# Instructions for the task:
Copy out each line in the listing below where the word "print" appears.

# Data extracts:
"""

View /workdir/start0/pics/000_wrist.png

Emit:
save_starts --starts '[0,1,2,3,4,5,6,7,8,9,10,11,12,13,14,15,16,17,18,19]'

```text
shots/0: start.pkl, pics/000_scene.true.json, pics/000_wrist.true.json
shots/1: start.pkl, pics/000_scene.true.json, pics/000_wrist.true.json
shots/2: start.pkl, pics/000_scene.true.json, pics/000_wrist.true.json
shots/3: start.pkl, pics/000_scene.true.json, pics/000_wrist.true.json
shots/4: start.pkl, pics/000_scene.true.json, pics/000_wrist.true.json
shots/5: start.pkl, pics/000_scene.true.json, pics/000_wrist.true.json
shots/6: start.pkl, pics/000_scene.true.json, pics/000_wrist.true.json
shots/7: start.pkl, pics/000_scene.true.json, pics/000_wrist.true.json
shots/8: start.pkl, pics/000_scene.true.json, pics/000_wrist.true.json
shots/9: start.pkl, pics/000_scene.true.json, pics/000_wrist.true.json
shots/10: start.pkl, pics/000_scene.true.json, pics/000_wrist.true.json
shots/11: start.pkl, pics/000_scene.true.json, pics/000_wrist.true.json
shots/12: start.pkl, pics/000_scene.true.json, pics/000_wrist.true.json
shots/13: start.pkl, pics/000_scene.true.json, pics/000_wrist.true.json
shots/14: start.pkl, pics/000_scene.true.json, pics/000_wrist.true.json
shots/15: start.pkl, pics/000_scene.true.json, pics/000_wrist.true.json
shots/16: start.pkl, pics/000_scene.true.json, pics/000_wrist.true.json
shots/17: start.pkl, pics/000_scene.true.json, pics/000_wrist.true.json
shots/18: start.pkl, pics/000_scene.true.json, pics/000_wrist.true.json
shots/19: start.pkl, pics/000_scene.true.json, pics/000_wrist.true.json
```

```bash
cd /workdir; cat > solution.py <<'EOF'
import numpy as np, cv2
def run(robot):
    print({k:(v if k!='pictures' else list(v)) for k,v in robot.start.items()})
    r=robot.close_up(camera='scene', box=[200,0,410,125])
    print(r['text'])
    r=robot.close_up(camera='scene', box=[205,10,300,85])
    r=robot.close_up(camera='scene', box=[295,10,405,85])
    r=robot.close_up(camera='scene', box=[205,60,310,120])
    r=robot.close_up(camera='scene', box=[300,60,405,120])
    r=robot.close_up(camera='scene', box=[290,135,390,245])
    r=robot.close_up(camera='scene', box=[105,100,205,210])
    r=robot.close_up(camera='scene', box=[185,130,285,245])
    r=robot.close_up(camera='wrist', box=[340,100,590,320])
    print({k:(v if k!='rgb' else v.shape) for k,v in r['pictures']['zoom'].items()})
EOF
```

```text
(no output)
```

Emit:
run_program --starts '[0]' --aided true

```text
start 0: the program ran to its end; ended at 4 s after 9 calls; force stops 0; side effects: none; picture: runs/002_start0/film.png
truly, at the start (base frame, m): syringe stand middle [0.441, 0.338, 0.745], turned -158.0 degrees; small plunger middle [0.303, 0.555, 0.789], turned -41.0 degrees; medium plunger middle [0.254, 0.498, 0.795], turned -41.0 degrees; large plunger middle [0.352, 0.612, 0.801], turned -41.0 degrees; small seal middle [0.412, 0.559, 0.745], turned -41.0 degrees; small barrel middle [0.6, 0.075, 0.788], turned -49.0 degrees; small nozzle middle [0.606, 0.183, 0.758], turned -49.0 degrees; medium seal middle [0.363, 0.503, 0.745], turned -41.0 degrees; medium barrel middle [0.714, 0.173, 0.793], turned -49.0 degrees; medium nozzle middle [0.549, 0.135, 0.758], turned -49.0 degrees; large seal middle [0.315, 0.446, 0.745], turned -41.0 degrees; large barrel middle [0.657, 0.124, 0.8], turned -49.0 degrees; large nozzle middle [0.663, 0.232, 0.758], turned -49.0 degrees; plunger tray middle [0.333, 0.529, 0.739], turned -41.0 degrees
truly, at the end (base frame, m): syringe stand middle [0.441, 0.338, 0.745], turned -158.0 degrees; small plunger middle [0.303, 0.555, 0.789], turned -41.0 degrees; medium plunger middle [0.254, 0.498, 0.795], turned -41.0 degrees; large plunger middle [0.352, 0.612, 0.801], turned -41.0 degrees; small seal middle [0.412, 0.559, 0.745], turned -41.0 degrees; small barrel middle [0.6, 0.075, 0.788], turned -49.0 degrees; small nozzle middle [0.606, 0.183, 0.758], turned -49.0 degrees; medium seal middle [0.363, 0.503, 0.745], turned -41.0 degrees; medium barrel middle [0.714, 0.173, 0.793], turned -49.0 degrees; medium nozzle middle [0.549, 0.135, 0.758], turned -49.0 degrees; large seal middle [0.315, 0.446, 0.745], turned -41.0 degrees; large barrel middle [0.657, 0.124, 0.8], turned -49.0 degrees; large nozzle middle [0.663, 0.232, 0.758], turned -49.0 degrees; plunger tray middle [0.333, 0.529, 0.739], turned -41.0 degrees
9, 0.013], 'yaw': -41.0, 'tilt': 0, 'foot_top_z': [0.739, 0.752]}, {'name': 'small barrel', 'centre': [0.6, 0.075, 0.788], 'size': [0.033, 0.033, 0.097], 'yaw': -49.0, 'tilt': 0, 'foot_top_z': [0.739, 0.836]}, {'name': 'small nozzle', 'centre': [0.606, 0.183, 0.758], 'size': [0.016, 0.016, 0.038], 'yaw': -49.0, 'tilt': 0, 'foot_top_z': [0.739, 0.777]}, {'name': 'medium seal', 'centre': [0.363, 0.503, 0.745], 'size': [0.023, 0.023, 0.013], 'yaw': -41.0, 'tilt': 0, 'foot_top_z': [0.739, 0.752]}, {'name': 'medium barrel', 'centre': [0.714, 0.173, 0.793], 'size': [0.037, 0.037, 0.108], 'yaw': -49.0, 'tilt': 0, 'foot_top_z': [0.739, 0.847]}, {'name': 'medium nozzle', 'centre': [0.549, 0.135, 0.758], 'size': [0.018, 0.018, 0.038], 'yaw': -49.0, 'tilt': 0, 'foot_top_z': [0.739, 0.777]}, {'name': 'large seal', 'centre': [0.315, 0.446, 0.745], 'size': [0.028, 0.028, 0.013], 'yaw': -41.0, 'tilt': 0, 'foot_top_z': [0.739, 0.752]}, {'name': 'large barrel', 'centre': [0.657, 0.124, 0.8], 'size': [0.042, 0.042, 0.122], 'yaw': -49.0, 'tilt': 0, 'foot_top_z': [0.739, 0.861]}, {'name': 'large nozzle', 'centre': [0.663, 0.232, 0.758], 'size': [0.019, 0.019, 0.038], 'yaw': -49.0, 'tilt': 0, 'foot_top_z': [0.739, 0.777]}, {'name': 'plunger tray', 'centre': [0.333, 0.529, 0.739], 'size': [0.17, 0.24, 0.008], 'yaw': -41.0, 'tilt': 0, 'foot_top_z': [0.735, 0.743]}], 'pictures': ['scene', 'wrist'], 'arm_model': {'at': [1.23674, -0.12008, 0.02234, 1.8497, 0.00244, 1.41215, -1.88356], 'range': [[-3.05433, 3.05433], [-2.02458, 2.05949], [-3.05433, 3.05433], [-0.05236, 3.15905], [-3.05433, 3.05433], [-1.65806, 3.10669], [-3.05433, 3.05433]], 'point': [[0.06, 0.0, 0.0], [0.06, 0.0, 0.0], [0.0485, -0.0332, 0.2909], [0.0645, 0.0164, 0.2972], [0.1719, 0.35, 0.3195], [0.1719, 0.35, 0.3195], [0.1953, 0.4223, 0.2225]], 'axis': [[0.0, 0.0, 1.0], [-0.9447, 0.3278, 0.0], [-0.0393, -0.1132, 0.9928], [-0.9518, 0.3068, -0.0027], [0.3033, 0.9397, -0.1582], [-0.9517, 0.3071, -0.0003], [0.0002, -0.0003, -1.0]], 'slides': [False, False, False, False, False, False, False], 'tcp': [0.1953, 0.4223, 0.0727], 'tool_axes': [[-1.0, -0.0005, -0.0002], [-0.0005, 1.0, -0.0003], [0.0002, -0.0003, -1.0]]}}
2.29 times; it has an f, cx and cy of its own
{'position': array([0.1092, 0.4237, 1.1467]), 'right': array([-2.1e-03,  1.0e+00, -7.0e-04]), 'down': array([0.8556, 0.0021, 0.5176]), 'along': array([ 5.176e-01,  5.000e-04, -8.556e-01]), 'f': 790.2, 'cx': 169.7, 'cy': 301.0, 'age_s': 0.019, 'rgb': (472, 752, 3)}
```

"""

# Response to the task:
    print({k:(v if k!='pictures' else list(v)) for k,v in robot.start.items()})
    print(r['text'])
    print({k:(v if k!='rgb' else v.shape) for k,v in r['pictures']['zoom'].items()})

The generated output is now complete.